Children's Hospital Boston and Pfizer entered a collaboration aimed at identifying therapies for Duchenne muscular dystrophy (DMD). The one-year collaborative research agreement focuses on the work of the laboratory of Louis Kunkel, Ph.D., director of the program in genomics at Children's Hospital Boston and discoverer of the dystrophin gene that underlies the biology of DMD.
In March 2011, Dr. Kunkel and colleagues announced the results of their efforts to screen 1,200 chemicals already approved for human use in a zebrafish model of DMD for any that might have a restorative effect on muscle tissue. Dr. Kunkel’s team found that several had the desired effect in the zebrafish model, including compounds owned by Pfizer.
With today’s agreement, Pfizer will provide Dr. Kunkel access to select proprietary compounds as well as relevant data about these compounds. Pfizer is also committing internal resources to the project, such as medicinal chemistry.

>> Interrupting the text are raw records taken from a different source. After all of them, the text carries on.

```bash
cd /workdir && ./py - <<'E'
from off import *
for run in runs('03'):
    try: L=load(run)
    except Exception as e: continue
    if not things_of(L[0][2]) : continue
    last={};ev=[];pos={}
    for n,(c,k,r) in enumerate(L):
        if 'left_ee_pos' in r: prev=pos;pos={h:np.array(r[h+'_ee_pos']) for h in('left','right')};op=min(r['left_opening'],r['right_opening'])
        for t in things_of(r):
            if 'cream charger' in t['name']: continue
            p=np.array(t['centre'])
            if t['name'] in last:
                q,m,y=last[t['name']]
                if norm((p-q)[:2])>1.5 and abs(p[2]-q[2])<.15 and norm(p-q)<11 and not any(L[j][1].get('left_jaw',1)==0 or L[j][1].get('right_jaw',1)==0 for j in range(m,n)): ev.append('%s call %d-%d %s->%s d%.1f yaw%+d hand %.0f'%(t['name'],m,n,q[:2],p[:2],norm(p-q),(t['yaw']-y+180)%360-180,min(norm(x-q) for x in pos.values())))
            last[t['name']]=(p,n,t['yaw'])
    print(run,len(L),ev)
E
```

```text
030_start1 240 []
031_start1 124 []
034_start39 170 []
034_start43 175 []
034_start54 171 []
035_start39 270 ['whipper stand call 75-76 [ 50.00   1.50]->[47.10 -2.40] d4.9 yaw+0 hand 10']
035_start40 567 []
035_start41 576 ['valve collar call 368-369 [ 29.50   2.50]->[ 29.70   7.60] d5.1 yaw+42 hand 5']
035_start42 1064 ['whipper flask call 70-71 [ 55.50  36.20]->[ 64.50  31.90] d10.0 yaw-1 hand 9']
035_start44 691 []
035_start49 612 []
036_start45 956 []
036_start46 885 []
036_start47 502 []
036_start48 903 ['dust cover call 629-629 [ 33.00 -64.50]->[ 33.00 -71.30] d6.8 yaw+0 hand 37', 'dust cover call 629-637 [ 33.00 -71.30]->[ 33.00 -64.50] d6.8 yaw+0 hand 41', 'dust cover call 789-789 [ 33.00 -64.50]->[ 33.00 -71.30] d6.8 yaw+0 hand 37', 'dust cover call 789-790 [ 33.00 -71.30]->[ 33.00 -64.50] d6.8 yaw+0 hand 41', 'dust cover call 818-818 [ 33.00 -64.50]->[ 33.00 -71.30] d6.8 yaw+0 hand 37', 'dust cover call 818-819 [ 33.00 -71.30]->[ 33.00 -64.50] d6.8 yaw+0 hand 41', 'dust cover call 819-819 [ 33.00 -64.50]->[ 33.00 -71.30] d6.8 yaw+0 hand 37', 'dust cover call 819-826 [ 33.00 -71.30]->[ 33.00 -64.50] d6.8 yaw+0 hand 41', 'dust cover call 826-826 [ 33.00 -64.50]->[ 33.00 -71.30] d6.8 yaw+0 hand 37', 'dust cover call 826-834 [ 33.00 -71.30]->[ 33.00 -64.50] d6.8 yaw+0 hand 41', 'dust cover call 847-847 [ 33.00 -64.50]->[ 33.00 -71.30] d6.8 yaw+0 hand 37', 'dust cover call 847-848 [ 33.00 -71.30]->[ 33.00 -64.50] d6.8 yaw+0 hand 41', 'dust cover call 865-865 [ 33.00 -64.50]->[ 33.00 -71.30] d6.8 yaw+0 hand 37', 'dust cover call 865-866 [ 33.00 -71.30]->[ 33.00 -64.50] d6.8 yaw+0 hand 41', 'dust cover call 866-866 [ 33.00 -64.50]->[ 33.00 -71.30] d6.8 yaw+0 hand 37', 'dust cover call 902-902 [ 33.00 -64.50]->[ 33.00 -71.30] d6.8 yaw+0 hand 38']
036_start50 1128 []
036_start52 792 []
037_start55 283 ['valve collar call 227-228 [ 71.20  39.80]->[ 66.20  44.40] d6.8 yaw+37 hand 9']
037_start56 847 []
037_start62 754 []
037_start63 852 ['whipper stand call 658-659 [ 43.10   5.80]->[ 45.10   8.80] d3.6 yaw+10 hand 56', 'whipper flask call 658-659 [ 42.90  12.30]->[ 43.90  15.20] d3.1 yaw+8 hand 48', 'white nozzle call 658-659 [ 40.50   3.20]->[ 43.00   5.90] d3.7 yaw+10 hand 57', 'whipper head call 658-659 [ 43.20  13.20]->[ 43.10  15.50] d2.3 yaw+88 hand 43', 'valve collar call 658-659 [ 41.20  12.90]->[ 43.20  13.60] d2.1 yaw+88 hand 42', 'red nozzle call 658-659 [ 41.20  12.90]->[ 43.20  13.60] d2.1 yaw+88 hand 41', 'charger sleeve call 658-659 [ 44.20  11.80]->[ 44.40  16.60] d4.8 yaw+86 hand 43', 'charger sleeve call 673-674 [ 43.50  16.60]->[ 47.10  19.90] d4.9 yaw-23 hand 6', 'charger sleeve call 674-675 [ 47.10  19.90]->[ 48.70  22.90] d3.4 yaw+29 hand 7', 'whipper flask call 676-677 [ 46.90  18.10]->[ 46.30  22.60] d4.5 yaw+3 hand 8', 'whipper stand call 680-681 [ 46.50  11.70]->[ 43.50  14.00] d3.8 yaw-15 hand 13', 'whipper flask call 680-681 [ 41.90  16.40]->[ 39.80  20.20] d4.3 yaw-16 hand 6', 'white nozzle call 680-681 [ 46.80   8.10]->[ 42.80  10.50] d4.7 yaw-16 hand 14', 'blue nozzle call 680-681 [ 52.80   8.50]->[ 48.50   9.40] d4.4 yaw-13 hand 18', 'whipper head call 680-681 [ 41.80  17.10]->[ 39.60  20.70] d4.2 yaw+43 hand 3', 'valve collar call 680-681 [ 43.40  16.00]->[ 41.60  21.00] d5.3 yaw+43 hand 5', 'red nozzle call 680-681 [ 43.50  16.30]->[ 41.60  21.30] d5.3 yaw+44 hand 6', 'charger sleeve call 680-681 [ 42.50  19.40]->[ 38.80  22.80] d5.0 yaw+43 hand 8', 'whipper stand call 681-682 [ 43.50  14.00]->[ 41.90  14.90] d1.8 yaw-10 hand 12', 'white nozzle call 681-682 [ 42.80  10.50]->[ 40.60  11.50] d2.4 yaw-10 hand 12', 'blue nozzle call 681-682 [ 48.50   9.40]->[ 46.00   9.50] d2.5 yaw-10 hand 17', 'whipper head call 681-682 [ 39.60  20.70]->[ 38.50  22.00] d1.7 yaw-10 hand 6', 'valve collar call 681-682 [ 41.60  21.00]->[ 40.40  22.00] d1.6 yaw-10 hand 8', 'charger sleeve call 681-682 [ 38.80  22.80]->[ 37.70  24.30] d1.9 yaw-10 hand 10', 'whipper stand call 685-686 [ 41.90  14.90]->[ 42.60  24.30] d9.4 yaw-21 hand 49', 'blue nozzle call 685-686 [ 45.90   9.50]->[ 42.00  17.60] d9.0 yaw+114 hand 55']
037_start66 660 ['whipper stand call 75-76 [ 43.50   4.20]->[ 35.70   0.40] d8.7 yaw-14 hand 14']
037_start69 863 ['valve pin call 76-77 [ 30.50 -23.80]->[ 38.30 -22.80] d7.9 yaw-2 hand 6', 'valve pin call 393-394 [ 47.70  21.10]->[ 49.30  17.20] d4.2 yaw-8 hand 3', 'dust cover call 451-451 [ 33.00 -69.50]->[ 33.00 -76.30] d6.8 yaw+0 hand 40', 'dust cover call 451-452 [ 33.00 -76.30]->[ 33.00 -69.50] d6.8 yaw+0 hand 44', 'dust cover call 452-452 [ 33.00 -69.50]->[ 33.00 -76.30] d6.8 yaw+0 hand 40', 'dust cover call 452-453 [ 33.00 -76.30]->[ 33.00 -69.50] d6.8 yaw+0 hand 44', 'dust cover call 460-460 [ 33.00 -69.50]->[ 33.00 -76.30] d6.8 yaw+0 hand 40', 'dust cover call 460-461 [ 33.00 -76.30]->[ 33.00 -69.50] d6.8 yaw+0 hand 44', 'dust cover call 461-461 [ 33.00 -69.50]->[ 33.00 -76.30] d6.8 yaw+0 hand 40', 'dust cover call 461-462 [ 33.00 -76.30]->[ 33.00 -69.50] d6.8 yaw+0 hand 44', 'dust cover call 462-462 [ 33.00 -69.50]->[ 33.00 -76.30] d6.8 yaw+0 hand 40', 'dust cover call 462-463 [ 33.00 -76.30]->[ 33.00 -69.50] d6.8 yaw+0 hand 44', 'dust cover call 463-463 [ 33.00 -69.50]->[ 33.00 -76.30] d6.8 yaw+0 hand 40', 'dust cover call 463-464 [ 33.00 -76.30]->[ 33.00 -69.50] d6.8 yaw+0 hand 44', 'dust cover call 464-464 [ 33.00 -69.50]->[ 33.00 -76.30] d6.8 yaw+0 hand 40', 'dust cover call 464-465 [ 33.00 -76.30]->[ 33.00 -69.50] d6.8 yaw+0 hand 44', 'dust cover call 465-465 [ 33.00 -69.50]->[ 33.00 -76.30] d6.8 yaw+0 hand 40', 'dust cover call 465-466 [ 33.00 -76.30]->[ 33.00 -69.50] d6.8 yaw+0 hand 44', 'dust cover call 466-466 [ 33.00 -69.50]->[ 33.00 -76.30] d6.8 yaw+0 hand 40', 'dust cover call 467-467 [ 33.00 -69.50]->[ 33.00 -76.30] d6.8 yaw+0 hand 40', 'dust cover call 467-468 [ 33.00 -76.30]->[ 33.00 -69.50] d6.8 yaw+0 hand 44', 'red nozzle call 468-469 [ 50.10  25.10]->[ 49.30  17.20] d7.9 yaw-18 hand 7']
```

In collaboration with Pfizer’s Carl Morris, Ph.D., Dr. Kunkel’s laboratory will test the compounds provided by Pfizer in the DMD zebrafish model, with an eye toward identifying candidates for further preclinical development.
“This agreement brings together the best of two worlds, namely Pfizer’s ability to develop promising new compounds and our ability to test them in physiologically relevant models,” Dr. Kunkel notes. “Here at Children’s, we have the expertise in basic science and clinical care but not the crucial chemical and development background that Pfizer has brought to the table.”